Will Republicans Save the Humanities?

June 29, 2024

For the first time in decades, humanities fields are a growth sector in higher education, thanks to the creation of new academic units devoted to civic education in red and purple states across the country. Writing for the Chronicle of Higher Education, Benjamin Storey and Jenna Silber Storey, who have spearheaded this movement at AEI, document this surprising revival and explain what it will take for these schools to be institutionally and intellectually successful.

 

 

This broader movement to reform higher education faces deep resistance, as evidenced by elite institutions’ response to the end of affirmative action. On the one-year anniversary of the Supreme Court’s decision, AEI Education Policy Director Frederick M. Hess and Greg Fournier explain how colleges are continuing to evade the ruling and use racial preferences in admissions.

 

Congress faces a similar crisis of institutional identity as performative partisan acrimony crowds out its legislative duties. Over-transparency has eroded congressional deliberation, but Social, Cultural, and Constitutional Studies Director Yuval Levin argues that C-SPAN could be an ally to congressional reform by shaking up how it televises and covers Congress.

 

As President Joe Biden continues to underfund the military in his proposals, an effective, deliberative Congress is more essential than ever to provide for our national defense. In a new report, AEI scholars Elaine McCusker, former deputy under secretary of defense (comptroller), and John G. Ferrari, former director of the Army’s Program Analysis and Evaluation, survey the latest list of unfunded priorities that US military leaders have provided to Congress.

 

A major defense challenge the US faces is the threat China poses to Taiwan.

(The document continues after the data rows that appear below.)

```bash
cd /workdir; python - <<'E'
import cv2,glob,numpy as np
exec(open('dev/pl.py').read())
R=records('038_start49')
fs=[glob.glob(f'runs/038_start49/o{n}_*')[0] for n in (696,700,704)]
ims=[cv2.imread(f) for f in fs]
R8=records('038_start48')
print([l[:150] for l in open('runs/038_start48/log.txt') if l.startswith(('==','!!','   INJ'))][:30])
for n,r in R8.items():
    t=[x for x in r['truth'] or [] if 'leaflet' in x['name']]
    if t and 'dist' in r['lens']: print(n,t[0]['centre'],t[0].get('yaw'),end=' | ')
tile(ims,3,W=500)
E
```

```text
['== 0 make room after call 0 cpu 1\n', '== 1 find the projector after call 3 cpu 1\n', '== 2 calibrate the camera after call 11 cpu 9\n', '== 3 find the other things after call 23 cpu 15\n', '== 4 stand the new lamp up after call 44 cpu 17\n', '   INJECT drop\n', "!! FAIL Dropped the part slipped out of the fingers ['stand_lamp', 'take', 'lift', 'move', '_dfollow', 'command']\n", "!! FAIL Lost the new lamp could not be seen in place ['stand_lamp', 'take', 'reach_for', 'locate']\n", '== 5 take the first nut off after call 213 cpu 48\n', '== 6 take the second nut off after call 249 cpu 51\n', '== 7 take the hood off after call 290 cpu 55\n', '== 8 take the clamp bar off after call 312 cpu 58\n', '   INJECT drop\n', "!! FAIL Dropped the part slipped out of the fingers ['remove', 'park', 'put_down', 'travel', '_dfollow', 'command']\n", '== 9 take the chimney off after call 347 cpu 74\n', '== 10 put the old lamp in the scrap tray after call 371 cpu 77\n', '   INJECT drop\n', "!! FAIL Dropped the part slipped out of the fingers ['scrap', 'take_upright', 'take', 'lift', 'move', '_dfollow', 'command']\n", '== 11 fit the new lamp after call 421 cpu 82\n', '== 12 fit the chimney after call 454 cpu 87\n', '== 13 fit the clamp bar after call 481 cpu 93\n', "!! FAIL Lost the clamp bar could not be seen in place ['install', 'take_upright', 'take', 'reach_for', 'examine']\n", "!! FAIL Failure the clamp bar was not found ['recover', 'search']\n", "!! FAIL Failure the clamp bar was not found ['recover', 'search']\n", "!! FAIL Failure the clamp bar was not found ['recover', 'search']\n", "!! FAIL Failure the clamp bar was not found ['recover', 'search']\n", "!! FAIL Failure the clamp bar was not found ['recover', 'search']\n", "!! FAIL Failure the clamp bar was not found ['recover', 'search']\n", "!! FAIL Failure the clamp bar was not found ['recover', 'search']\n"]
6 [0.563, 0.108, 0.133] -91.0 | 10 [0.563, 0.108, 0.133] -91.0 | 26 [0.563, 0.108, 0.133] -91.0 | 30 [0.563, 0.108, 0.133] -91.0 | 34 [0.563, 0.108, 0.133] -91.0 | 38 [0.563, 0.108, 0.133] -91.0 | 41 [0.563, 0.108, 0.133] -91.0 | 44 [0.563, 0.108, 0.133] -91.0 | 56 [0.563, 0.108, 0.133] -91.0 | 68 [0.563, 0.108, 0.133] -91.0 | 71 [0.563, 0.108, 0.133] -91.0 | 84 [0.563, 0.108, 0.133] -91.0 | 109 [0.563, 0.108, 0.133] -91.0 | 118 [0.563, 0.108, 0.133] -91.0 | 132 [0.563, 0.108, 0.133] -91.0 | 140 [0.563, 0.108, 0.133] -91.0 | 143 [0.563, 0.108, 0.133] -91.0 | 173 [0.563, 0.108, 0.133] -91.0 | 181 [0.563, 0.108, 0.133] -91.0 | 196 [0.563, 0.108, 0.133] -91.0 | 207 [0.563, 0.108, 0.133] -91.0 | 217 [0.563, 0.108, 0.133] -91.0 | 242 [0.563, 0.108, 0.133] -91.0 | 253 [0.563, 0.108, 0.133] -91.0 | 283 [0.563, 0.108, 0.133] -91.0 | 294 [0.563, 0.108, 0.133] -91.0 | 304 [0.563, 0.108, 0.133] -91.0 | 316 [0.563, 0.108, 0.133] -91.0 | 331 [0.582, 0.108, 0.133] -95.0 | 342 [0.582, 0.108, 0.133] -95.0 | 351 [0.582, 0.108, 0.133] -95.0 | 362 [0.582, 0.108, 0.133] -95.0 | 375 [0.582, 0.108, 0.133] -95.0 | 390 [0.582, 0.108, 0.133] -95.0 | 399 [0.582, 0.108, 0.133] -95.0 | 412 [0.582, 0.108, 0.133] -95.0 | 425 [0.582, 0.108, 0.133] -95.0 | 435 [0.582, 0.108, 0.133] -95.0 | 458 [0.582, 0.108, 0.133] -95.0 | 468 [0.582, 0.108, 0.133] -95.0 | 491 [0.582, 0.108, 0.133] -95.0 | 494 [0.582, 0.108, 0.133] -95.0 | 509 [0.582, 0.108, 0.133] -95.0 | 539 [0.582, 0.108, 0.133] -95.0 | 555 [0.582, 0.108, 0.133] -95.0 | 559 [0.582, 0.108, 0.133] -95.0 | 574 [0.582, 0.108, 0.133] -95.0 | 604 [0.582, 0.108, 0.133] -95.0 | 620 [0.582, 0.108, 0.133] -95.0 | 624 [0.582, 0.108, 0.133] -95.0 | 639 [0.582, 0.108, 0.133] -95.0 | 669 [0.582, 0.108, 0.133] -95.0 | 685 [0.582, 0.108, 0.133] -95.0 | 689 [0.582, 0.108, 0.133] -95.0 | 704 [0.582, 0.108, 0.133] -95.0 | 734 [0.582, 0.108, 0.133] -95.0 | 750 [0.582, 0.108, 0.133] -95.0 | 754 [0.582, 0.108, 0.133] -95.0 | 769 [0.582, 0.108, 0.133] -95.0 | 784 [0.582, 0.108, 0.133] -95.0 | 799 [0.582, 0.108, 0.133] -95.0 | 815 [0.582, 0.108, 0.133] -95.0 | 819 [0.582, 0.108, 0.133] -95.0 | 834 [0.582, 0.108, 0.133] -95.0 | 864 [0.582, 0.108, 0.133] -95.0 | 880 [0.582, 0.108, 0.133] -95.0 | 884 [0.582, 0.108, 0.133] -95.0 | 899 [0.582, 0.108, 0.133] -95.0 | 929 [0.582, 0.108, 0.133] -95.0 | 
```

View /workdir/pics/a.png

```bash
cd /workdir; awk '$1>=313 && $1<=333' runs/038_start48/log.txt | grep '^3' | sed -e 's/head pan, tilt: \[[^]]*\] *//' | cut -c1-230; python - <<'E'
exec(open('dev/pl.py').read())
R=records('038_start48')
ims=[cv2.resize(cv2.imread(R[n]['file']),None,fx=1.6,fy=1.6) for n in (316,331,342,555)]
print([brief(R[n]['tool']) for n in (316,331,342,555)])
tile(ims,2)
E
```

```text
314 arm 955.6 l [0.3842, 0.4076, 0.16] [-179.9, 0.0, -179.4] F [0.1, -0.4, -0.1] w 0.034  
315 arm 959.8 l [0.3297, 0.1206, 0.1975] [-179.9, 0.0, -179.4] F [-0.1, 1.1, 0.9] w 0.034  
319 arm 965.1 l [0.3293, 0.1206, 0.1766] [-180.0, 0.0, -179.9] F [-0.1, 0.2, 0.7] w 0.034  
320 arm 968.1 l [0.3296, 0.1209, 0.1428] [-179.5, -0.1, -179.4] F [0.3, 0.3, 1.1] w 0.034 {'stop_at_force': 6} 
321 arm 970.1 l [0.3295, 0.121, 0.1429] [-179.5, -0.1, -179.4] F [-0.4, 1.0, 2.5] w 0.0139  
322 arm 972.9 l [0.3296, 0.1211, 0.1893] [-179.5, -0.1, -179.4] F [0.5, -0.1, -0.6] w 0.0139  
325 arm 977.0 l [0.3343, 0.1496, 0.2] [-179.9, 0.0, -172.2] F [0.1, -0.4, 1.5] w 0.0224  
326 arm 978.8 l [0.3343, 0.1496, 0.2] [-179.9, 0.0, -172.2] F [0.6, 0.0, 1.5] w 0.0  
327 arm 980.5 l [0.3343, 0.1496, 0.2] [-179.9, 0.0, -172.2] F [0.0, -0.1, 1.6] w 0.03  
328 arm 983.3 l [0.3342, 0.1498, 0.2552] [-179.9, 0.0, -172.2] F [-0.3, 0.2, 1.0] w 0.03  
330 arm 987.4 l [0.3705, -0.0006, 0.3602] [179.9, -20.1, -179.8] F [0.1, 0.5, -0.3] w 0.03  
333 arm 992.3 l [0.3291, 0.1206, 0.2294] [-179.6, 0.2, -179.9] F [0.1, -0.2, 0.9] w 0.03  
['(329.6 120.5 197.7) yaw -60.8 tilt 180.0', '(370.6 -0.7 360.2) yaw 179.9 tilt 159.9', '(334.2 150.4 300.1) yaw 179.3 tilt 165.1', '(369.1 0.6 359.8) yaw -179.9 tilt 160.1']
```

In testimony before the Select Committee on the Chinese Communist Party, historian and semiconductor expert Chris Miller shows how China’s ambitious chip manufacturing plans could upset the military and economic balance of power.

Policy Steps in the Federal Budget and Health Care to Achieve Sustainable Fiscal Conditions in the US

Most debate around the long-term fiscal sustainability of US entitlements and debt relies on official medium- and long-range projections made by the Congressional Budget Office (CBO), Social Security and Medicare trustee reports, and other federal bodies. But these projections include unwarranted assumptions and lack important budgetary and economic interactions. In a new paper for the Journal of Policy Modeling, Mark J. Warshawsky, John Mantus, and Gaobo Pang develop a unified macroeconomic model to capture the interrelationships among entitlements, the federal budget, the health care sector, and the economy at large. While the CBO projects the ratio of federal debt to gross domestic product (GDP) will be 160 percent in 2052, the authors’ model—by incorporating the likely effects of labor shortages, higher interest rates, and an aging population—projects a far more unsustainable long-term picture, with a debt-to-GDP ratio of 223 percent in 2052. Nonetheless, their model shows that policymakers can still avert this fiscal disaster with the right policies.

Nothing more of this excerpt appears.